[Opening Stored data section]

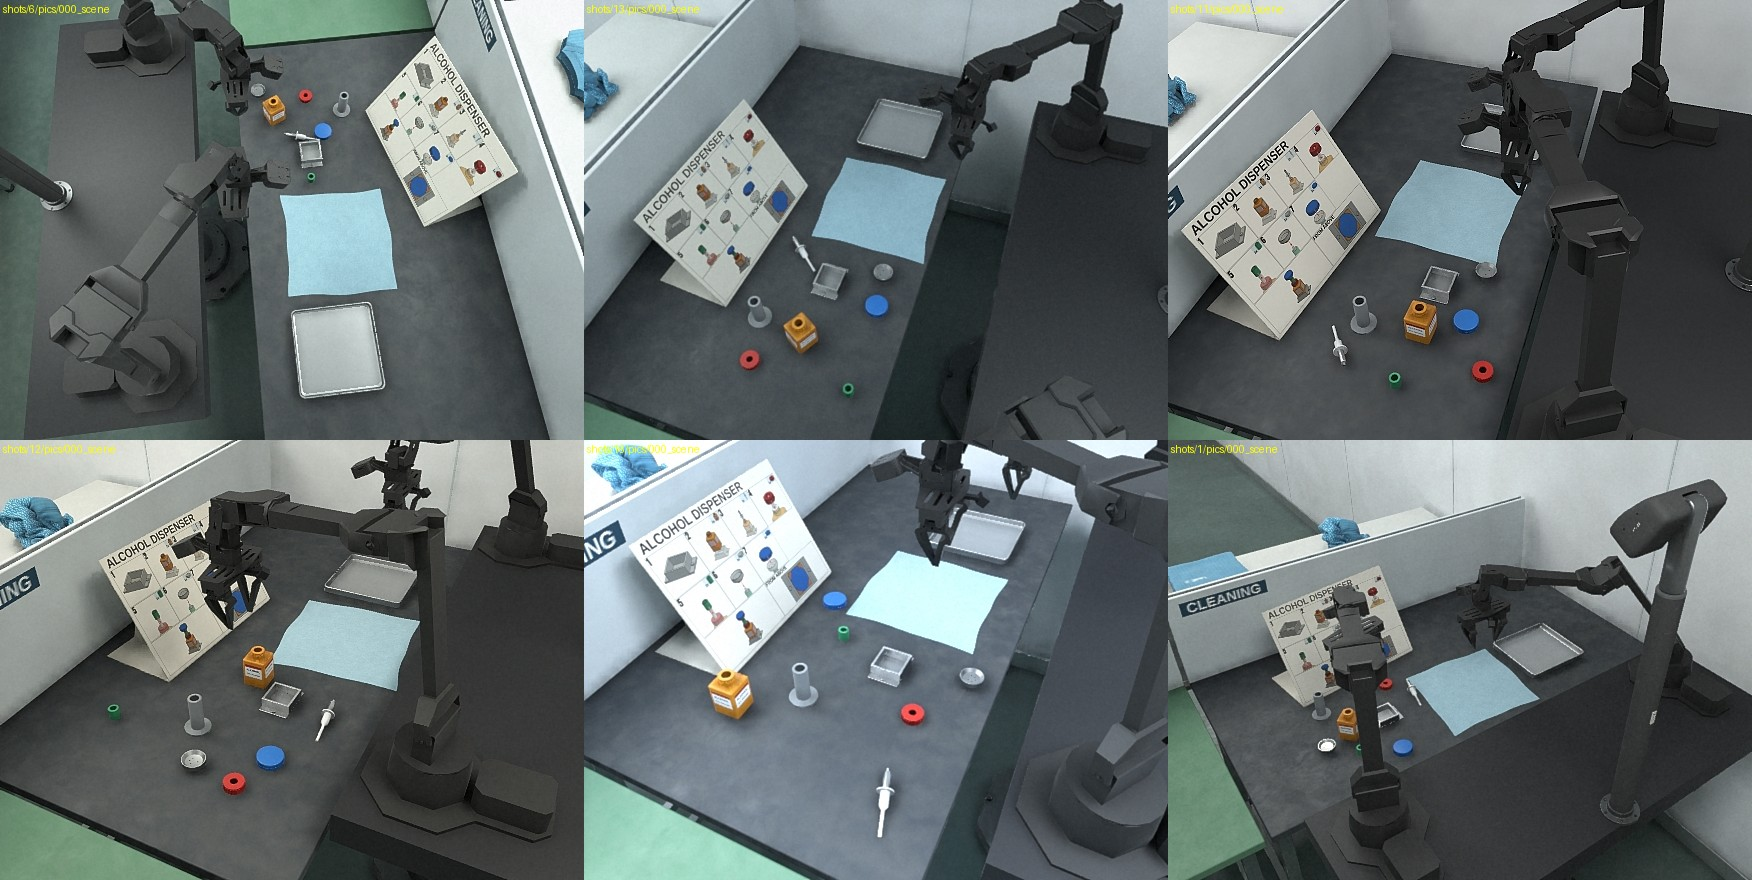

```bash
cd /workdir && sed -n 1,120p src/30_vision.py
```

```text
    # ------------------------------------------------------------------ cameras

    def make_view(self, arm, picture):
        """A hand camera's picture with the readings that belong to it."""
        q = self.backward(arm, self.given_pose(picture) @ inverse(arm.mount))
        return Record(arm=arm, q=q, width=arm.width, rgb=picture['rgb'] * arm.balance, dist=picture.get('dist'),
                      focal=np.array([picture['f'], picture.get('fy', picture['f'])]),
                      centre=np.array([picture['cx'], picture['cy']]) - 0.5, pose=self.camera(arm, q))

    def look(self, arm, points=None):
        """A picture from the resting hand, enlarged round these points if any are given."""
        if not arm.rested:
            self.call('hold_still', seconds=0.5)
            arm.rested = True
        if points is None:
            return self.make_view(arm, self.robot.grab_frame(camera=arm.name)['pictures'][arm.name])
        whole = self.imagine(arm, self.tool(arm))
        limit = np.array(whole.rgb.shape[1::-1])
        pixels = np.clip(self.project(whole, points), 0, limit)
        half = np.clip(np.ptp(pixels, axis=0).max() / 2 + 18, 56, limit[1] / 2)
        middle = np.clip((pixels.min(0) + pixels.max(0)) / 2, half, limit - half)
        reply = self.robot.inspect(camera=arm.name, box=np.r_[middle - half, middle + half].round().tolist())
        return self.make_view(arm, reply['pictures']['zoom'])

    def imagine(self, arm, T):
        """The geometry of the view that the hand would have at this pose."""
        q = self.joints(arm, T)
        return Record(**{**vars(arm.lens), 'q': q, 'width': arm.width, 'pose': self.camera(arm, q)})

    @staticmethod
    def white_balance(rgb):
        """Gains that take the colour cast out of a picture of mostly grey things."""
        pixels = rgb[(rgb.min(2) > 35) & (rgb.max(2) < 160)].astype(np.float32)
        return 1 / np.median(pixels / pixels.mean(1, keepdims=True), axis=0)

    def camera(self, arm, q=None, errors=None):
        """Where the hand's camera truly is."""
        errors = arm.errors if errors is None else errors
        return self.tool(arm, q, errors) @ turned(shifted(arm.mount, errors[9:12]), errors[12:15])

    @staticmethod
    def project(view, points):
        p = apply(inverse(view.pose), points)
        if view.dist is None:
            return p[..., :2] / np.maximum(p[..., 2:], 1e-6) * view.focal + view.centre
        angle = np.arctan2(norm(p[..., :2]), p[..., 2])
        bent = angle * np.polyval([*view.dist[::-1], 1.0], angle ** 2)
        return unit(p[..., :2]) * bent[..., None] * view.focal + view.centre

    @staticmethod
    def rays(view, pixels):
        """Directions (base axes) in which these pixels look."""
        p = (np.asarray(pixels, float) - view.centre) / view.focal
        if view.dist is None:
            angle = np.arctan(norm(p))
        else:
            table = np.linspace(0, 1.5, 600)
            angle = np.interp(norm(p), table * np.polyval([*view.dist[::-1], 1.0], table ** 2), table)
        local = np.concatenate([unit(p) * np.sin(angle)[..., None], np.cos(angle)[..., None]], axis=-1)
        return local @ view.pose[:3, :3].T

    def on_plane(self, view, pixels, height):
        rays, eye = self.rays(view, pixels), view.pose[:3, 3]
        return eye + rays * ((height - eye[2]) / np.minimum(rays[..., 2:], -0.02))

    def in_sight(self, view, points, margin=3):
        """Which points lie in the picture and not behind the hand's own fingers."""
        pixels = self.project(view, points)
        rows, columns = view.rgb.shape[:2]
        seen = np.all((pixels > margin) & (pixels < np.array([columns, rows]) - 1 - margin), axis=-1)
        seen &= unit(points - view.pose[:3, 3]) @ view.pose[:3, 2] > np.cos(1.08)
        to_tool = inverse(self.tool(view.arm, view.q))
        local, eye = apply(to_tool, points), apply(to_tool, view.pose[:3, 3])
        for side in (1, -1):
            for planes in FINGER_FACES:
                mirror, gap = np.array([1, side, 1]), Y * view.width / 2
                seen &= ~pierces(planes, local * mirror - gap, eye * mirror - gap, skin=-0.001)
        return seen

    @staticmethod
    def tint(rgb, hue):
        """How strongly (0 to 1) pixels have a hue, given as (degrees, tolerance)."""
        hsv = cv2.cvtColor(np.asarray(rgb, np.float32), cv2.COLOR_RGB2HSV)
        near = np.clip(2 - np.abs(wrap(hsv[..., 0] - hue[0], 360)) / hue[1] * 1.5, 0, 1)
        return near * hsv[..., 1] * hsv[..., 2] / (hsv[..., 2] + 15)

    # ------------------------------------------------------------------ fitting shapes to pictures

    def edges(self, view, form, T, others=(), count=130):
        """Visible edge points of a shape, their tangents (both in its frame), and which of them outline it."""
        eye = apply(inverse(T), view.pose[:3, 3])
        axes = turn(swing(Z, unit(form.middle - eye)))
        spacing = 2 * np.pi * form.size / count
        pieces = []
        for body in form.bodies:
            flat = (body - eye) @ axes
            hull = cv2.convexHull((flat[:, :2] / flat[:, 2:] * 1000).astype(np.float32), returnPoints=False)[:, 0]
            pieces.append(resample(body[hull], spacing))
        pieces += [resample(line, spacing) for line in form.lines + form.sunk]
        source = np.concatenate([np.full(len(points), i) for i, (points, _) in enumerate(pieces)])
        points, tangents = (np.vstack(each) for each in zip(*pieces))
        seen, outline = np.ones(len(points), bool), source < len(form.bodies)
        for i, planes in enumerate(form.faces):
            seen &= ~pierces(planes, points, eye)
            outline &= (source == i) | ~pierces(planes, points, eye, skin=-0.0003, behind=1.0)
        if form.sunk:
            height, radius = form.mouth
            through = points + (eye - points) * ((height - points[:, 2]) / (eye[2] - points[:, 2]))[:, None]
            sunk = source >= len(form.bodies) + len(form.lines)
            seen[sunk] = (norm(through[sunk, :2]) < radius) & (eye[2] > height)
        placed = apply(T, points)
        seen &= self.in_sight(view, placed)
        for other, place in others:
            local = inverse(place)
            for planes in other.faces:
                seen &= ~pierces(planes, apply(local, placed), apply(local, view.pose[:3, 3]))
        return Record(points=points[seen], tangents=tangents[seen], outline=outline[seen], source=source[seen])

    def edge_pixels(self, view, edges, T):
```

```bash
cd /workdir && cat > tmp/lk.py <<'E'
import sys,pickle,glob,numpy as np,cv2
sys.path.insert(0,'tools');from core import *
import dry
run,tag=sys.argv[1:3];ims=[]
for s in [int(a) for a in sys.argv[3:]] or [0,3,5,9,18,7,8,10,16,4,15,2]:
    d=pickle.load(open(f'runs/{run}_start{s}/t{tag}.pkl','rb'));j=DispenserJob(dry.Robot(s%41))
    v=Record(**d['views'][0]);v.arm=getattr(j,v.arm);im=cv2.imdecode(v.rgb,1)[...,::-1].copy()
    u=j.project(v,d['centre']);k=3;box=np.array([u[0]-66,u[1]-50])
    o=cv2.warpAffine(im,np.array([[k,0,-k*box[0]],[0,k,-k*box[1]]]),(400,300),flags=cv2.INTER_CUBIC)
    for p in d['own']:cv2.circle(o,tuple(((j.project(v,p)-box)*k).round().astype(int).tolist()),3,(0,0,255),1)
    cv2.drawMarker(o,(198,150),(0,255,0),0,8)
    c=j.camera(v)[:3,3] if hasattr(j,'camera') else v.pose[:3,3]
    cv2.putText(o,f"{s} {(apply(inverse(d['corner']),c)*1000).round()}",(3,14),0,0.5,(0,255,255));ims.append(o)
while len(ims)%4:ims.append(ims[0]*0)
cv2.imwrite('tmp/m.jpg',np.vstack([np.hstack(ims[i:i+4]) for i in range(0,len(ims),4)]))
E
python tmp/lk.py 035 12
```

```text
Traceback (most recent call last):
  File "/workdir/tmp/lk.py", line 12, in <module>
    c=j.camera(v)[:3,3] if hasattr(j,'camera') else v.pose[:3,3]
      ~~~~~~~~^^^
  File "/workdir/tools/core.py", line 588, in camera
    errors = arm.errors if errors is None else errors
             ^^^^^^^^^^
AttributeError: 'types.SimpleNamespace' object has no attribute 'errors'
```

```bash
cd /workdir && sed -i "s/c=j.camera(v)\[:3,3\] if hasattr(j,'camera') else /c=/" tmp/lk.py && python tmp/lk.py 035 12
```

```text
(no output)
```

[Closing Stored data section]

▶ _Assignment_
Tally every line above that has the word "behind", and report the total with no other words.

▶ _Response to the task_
2